« Un chemin dont nous ne connaissons pas l’issue »
L’Esprit est à l’œuvre dans nos discernements, dans les petits choix de tous les jours et dans les décisions qui impactent notre vie et celle des autres, mais encore faut-il le laisser agir, ou plutôt lui donner les chances d’atteindre l’intime de notre conscience, à travers tout ce qui nous encombre. En évoquant le synode à Rome, un chrétien me disait espérer que l’Esprit serait présent dans notre assemblée ; je lui ai répondu : « Présent, il le sera, sans aucun doute, mais la question est de savoir si nous l’écouterons réellement ! »
Réunis à Rome pour la première session du synode des évêques, nous nous sommes mis à l’écoute de l’Esprit Saint. Plusieurs éléments me semblent déterminants dans ce que nous avons vécu qui peuvent éclairer notre discernement aussi bien pour notre vie spirituelle que pour notre vie ecclésiale.

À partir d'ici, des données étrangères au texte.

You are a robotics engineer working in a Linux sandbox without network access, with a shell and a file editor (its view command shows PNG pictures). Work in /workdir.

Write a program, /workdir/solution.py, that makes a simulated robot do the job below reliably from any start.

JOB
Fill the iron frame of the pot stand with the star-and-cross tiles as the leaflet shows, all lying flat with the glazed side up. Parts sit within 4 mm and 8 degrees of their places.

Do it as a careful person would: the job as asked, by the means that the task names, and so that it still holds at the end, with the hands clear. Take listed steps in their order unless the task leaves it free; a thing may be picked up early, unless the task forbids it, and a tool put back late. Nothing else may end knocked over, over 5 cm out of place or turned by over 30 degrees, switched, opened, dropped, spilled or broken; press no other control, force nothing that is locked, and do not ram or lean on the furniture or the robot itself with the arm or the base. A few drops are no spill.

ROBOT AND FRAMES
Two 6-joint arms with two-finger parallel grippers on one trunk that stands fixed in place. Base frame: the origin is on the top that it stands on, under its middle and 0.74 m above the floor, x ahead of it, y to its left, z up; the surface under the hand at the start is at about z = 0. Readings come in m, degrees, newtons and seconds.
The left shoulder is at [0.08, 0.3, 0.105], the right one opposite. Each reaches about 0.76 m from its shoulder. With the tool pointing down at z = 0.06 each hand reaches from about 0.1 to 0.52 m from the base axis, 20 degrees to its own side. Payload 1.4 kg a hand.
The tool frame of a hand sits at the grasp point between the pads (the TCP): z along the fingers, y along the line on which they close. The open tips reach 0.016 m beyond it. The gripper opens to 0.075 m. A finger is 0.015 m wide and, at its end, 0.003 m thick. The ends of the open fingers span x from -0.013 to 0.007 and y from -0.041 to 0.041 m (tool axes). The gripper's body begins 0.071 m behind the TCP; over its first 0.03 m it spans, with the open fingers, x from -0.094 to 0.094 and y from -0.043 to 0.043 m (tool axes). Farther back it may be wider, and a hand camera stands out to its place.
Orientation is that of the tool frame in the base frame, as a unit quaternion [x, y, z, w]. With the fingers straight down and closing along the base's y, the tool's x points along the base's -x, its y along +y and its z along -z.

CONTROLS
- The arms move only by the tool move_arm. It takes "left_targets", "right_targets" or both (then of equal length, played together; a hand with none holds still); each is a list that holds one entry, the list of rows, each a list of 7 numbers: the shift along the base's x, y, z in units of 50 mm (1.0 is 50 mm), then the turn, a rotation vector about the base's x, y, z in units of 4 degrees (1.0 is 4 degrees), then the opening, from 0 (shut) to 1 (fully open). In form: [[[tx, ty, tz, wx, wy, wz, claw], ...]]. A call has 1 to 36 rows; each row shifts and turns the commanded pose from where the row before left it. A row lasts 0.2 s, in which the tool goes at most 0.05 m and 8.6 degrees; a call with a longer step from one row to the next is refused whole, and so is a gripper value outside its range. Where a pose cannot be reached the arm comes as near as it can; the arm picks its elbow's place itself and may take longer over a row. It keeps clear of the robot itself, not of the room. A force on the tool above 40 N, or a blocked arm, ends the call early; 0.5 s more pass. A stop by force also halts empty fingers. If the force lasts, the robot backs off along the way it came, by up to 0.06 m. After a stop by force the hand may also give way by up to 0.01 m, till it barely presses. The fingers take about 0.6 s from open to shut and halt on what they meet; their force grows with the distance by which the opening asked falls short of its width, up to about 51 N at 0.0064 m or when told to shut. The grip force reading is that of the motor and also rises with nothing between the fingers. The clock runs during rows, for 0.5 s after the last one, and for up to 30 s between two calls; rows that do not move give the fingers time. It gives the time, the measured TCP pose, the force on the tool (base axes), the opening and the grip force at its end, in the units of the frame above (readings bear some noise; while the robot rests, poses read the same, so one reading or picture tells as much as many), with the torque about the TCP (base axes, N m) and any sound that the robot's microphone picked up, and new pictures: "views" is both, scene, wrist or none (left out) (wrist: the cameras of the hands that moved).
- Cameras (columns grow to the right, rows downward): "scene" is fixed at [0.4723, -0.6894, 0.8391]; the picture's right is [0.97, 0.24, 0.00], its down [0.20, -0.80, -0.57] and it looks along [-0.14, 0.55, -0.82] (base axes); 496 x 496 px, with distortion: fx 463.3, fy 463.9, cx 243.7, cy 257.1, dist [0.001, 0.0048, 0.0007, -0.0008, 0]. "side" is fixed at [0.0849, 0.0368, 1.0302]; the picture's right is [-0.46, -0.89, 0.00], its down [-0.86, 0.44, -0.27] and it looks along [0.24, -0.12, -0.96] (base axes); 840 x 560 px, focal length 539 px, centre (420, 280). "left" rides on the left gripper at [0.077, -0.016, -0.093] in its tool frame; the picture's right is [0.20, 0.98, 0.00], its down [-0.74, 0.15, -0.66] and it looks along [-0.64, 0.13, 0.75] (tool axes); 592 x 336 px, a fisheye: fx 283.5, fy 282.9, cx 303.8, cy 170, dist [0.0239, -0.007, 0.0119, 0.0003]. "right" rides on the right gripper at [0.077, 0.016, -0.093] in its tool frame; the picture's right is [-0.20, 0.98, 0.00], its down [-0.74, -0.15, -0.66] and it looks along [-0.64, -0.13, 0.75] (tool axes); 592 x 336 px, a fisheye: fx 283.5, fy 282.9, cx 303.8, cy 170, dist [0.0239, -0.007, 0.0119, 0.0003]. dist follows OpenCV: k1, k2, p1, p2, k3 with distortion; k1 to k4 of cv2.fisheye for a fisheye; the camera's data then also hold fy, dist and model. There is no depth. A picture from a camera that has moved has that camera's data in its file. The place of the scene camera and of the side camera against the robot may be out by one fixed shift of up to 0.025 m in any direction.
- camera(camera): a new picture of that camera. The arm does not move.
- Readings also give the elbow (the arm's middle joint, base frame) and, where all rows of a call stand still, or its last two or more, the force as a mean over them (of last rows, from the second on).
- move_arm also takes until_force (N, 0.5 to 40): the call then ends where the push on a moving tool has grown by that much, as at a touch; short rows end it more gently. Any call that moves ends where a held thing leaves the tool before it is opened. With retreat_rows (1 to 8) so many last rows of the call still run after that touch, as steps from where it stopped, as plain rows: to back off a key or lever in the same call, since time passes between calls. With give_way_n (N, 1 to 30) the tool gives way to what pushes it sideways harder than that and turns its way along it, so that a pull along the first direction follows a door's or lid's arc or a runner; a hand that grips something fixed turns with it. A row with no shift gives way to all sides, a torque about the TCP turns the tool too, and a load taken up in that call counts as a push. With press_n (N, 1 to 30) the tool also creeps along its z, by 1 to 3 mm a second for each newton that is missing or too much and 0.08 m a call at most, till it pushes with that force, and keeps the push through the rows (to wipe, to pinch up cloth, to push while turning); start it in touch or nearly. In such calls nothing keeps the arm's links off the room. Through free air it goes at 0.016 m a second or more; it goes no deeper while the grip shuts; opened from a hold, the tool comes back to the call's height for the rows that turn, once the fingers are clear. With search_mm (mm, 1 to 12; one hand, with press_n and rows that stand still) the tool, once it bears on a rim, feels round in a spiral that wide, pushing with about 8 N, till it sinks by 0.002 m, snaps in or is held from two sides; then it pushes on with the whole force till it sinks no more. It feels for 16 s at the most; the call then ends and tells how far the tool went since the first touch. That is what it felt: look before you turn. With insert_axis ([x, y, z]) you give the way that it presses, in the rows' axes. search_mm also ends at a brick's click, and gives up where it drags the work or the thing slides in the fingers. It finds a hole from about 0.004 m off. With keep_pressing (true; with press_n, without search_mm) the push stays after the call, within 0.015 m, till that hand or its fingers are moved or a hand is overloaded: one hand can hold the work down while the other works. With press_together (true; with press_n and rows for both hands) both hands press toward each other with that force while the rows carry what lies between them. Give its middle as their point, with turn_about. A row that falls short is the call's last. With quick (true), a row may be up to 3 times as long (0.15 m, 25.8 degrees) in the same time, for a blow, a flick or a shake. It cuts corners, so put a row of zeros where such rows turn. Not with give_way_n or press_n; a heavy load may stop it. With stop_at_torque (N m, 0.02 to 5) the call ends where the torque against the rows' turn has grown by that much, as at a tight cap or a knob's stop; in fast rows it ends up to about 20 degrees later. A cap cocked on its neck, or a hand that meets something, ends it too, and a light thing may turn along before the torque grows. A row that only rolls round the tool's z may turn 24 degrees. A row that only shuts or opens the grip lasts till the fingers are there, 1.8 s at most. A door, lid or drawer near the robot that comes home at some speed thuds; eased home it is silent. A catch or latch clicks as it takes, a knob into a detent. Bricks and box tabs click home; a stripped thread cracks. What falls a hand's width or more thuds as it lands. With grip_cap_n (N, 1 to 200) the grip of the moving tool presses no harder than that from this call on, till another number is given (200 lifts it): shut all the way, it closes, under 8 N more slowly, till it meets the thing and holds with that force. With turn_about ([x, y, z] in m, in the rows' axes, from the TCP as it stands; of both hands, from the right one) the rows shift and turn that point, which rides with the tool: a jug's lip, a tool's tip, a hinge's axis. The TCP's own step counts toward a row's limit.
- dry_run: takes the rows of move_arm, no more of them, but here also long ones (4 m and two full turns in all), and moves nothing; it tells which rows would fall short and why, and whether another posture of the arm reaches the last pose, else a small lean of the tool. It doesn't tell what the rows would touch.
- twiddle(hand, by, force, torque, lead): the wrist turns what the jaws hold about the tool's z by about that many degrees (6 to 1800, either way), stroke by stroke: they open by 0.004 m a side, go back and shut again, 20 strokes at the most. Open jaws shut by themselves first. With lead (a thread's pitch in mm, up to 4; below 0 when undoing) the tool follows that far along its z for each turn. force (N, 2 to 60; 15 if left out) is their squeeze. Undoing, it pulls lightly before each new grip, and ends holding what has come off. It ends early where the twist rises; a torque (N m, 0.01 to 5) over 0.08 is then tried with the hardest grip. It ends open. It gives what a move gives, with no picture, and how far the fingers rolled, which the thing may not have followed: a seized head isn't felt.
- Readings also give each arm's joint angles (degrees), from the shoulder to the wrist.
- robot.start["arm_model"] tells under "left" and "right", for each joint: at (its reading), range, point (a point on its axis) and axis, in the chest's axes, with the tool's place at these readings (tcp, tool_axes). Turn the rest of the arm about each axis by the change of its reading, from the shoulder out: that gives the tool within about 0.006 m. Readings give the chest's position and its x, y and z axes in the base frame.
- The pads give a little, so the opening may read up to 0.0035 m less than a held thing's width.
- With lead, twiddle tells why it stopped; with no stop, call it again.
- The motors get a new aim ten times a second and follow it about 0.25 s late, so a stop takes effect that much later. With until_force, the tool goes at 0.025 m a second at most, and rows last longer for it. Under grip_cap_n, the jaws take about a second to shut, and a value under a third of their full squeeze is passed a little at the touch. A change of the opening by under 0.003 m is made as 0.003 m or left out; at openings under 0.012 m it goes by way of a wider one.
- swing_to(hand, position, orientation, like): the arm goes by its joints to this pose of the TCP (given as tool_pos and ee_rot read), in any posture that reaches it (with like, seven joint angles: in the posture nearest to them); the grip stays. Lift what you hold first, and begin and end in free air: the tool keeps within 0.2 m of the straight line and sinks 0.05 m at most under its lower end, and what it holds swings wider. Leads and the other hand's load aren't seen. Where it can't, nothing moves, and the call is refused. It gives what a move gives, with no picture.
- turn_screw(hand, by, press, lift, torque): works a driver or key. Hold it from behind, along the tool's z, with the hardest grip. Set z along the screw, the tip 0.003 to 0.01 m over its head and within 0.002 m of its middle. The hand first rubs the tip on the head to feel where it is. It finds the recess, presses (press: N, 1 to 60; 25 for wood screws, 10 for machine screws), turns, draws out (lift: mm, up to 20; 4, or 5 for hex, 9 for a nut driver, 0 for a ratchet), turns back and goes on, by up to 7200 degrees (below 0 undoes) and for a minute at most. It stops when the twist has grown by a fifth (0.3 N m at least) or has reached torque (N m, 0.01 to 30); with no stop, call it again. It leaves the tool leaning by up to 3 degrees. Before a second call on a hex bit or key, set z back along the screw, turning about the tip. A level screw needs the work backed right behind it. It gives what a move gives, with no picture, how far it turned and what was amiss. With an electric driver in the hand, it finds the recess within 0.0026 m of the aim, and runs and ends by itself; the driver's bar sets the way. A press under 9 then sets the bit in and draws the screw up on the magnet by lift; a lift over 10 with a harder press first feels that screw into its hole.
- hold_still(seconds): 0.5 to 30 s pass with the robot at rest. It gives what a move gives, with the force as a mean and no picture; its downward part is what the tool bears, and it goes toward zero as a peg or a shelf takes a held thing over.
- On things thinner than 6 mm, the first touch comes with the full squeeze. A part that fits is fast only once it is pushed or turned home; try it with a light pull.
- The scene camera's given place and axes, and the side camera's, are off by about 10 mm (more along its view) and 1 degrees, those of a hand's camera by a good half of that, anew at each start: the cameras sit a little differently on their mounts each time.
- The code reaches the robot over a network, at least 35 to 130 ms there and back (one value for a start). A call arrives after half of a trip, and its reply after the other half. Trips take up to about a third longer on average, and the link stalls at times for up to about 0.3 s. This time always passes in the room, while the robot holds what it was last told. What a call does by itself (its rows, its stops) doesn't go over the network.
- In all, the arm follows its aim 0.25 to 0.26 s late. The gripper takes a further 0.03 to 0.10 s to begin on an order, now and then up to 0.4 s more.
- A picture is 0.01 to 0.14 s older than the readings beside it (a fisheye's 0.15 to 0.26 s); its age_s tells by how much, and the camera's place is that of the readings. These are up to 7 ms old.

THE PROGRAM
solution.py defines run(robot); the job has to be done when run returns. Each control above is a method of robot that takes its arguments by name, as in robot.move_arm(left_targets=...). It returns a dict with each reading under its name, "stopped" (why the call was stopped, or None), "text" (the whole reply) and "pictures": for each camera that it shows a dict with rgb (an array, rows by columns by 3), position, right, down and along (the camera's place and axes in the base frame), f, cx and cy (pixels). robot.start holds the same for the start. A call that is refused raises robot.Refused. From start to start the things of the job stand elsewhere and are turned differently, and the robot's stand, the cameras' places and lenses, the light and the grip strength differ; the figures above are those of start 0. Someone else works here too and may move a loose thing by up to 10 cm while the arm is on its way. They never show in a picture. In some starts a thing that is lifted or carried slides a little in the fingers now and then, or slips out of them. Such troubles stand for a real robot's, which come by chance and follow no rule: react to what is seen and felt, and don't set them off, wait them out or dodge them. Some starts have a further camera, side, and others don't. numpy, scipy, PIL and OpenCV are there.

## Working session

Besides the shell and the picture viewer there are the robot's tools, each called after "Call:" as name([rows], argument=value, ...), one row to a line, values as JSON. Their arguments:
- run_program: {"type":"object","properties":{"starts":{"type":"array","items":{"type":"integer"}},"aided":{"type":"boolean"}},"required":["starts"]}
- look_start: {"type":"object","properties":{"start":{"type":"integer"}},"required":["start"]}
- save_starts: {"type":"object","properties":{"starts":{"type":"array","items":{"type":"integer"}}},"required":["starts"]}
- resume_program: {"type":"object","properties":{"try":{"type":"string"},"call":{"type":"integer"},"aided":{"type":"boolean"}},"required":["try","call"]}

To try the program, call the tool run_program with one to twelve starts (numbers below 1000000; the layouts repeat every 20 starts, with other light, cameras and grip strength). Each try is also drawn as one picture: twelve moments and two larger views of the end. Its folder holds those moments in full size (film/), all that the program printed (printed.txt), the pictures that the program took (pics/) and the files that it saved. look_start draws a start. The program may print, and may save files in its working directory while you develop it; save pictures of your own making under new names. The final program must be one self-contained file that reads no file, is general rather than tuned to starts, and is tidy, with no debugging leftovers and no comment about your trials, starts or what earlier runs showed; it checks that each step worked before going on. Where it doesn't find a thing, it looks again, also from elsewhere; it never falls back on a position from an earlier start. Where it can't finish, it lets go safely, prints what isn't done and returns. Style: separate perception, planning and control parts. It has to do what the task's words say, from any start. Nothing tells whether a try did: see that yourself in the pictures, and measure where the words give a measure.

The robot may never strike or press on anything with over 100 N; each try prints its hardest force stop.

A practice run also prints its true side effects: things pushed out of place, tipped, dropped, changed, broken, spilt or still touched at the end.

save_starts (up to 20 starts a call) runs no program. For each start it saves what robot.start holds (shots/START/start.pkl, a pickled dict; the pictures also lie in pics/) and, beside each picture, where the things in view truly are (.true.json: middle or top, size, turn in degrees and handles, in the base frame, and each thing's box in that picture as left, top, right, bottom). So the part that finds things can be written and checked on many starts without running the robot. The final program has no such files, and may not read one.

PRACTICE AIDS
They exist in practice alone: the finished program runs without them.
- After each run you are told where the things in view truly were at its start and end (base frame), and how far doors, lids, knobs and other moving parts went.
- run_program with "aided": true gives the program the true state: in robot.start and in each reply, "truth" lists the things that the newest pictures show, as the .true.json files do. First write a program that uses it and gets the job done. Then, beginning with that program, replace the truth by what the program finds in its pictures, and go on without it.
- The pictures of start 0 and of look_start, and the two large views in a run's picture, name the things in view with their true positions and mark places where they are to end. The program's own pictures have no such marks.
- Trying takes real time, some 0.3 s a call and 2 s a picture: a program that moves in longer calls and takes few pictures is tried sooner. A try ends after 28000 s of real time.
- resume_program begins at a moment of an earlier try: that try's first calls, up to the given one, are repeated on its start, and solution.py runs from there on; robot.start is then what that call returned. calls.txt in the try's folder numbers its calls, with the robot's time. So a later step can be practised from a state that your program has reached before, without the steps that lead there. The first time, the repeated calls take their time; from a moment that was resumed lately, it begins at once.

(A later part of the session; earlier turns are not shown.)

Tout d’abord, le synode a commencé par le rassemblement œcuménique Together avec la participation de jeunes du monde entier, notamment trois jeunes “ambassadeurs” de notre diocèse. Nous n’étions pas seuls dans notre chemin : dès le début, nous nous sommes ouverts aux autres chrétiens qui n’appartiennent pas à l’Église catholique mais sont néanmoins des fidèles disciples du Christ. Dès le début, le discernement avait une ouverture plus grande.
Ensuite, nous avons commencé par une récollection : un long temps de prière, de silence, de lecture et de méditation de la Parole de Dieu, avec un échange spirituel entre nous. Le discernement dans l’Esprit nécessite de prendre le temps de l’intimité avec Dieu. Sinon nous utilisons l’Esprit et la Parole de Dieu au lieu de nous laisser conduire par eux.
La disposition de l’assemblée en tables de douze personnes, sans les précautions de préséance, tous à égalité, nous invitait à un décentrement : dans le discernement, chaque voix a de l’importance, même les plus discrètes. La méthode choisie de la conversation dans l’Esprit Saint conduit à écouter chacun, sans réagir, pour accueillir ce que Dieu nous donne à travers la parole de l’autre. Cela exige de se libérer de nos filtres de préjugés, d’agacement, de jugements à l’emporte-pièce. Cela demande une forme de dépouillement de nos protections : il est plus facile de classer tout de suite la parole de l’autre à l’intérieur de notre jugement, sans se laisser bousculer par elle : nous n’écoutons plus l’Esprit Saint mais notre propre jugement, nos idées, nous contentant d’ajouter un peu d’exotisme de la parole de l’autre.
Un autre aspect m’a marqué : l’insistance à partir de l’expérience et non pas de nos idées. Nous avons tellement l’habitude de batailler au niveau des idées en passant à côté de la réalité. Certes, il importe également de situer la réflexion théologique ; une saine attitude conduit à écouter la réalité au cœur de la théologie et de réfléchir à notre théologie au cœur de la réalité de notre monde. Il est facile de se cacher derrière nos idées, derrières nos réponses spirituelles : suivre le Christ exige d’entrer au cœur de notre humanité, avec ses lumières et ses obscurités, là où Dieu se plaît à demeurer.
Certains, attendant avec impatience la traduction française du document voté le 28 octobre, parlaient du « document final » : or, nous avons travaillé et voté un « Rapport de synthèse », mais non pas un document final. Voilà qui ouvre un autre aspect du discernement : il prend du temps ! Souvent pressés de prendre une décision, pressés par nous-mêmes ou par les autres ou par le contexte, nous oublions que le discernement demande du temps, des étapes, un mûrissement.
Ces quelques aspects, parmi d’autres, de ce que nous avons vécu à Rome me semblent éclairants pour nos discernements : ouverts, dans un climat de prière et d’écoute de la Parole de Dieu, à l’écoute vraie et purifiante de l’autre, en ne faisant pas l’impasse sur notre humanité, notre histoire et nos sentiments, en prenant le temps, nous entrons dans un chemin dont nous ne connaissons pas l’issue, pour laisser l’Esprit Saint nous éclairer et nous inviter à un passage, une pâque vers une vie plus grande et plus pleine.